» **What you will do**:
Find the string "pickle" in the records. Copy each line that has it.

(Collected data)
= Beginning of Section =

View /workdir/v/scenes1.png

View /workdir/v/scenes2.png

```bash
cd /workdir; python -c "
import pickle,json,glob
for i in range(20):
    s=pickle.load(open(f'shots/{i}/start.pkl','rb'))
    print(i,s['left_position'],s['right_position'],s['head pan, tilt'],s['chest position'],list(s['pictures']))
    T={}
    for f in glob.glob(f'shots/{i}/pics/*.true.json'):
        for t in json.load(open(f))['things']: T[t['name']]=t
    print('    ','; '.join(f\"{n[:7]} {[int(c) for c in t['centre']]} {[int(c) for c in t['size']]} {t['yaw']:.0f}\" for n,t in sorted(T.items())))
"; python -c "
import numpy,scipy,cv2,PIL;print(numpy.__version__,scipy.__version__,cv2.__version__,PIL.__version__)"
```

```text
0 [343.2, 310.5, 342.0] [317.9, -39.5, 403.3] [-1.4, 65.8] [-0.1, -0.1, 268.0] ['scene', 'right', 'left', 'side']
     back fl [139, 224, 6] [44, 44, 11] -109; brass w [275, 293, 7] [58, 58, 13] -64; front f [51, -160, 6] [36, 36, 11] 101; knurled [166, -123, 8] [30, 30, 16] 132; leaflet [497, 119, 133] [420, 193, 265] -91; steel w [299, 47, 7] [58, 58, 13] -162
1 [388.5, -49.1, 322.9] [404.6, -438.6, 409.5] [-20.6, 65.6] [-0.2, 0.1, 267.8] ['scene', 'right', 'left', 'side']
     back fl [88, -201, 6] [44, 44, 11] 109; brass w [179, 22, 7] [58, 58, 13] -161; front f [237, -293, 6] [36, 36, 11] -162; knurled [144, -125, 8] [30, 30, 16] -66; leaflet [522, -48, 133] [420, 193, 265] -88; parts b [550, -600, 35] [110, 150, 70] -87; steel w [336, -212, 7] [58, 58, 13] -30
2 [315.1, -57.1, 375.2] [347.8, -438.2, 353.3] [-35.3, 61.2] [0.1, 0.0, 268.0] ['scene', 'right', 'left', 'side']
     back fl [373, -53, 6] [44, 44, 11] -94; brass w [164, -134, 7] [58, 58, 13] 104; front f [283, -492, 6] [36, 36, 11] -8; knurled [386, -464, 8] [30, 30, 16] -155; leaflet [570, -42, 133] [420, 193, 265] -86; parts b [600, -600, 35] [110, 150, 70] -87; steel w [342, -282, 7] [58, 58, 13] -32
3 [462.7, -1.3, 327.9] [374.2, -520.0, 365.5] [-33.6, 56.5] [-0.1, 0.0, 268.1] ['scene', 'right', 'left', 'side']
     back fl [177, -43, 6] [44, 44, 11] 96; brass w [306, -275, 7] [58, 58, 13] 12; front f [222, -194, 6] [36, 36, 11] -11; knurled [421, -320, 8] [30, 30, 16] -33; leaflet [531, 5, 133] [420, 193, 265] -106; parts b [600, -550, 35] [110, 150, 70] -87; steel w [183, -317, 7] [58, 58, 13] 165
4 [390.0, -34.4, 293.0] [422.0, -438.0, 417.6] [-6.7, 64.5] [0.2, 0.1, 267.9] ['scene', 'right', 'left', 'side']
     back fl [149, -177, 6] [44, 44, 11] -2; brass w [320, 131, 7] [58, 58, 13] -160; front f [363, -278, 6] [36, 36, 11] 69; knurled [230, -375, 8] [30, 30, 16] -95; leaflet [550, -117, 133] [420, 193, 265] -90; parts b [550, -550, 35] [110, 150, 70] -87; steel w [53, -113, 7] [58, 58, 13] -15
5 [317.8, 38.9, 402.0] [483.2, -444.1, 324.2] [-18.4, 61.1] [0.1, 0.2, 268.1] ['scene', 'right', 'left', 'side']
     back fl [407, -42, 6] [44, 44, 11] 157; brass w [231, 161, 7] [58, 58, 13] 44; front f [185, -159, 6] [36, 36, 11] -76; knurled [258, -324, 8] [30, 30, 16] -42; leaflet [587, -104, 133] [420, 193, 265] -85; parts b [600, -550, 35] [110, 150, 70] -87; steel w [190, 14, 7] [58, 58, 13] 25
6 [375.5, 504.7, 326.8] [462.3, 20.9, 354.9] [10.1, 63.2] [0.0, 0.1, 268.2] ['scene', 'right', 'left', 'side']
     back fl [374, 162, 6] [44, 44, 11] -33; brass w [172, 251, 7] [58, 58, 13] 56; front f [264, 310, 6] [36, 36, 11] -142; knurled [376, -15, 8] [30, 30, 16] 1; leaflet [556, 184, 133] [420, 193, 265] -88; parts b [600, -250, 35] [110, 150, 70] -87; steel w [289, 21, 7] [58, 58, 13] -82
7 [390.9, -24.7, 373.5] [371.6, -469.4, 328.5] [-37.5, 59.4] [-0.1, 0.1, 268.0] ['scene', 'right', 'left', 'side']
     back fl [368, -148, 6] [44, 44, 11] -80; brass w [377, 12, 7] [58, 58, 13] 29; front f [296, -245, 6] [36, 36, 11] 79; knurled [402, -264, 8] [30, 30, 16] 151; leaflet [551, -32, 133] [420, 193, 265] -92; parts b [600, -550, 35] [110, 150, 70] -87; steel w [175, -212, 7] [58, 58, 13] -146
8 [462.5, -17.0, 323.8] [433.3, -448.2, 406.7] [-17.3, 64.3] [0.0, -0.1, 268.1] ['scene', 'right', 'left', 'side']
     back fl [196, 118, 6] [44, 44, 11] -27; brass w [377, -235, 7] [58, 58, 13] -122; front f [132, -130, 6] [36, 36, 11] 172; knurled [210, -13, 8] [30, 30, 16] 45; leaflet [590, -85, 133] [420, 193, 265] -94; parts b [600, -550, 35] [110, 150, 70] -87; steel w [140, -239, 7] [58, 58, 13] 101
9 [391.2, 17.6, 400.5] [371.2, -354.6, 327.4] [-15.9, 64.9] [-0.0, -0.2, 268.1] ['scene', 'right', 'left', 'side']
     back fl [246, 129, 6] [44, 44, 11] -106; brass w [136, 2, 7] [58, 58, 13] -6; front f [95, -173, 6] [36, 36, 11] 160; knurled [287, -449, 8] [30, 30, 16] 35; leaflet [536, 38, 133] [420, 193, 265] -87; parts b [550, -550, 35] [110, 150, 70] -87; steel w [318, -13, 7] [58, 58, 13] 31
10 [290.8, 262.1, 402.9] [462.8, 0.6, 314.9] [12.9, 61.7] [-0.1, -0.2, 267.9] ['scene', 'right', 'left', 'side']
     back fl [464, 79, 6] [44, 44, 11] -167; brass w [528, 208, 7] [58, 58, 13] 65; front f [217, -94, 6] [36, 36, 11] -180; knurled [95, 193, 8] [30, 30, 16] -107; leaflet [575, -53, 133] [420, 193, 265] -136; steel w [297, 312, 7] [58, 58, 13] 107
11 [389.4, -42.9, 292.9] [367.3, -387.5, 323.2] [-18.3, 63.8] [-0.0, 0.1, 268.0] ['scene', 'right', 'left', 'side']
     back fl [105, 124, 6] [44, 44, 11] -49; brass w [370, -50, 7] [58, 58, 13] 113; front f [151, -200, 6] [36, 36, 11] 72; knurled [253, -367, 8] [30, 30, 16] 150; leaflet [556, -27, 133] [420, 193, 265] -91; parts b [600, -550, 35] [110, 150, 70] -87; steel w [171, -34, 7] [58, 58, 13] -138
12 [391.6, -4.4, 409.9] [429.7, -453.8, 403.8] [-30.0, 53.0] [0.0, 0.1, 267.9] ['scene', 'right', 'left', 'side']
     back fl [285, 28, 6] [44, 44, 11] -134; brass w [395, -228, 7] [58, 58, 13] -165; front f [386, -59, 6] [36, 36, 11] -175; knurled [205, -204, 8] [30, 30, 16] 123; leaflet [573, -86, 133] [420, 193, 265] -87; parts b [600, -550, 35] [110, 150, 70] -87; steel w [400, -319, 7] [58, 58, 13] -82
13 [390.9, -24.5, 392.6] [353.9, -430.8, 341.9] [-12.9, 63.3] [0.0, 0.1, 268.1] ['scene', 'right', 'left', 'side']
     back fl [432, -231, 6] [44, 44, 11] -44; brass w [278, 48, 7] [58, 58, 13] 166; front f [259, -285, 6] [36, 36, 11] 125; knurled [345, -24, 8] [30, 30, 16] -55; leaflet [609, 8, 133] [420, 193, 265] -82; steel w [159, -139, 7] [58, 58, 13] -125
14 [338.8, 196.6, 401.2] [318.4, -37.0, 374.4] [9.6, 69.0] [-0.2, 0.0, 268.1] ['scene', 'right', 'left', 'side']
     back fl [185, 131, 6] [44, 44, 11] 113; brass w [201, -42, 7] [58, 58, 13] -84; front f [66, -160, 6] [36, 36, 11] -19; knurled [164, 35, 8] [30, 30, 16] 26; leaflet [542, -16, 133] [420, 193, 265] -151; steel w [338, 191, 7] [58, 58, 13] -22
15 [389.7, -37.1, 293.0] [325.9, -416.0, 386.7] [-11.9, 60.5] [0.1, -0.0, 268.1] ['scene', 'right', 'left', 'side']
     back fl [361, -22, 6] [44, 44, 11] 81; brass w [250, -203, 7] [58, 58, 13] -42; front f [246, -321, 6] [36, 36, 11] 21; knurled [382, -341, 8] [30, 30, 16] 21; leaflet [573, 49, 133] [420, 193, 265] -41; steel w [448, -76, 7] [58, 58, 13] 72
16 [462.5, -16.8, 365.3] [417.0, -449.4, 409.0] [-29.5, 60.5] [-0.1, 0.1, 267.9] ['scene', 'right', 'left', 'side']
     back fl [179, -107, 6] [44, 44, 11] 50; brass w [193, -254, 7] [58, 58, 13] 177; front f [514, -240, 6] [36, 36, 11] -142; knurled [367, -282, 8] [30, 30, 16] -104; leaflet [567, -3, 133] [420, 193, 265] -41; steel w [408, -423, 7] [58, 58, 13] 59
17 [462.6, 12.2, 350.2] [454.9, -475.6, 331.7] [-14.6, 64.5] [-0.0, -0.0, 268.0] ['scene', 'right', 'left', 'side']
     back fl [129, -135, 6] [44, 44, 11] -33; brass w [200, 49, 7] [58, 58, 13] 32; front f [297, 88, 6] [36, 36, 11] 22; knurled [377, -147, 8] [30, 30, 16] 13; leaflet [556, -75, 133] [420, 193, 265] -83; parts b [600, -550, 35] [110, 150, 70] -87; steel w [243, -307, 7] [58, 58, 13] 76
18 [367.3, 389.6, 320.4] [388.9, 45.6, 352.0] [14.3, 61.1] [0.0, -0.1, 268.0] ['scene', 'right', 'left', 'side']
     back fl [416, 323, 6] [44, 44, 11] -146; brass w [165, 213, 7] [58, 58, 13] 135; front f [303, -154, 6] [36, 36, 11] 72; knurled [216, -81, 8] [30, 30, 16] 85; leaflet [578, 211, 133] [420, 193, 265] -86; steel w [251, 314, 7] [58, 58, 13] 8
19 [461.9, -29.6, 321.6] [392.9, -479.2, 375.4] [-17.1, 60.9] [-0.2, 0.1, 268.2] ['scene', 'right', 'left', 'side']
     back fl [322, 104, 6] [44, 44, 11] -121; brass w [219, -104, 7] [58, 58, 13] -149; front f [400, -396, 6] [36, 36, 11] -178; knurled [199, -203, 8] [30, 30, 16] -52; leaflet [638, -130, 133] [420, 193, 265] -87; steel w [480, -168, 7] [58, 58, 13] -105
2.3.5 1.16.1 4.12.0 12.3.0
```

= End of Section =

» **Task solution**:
import pickle,json,glob
    s=pickle.load(open(f'shots/{i}/start.pkl','rb'))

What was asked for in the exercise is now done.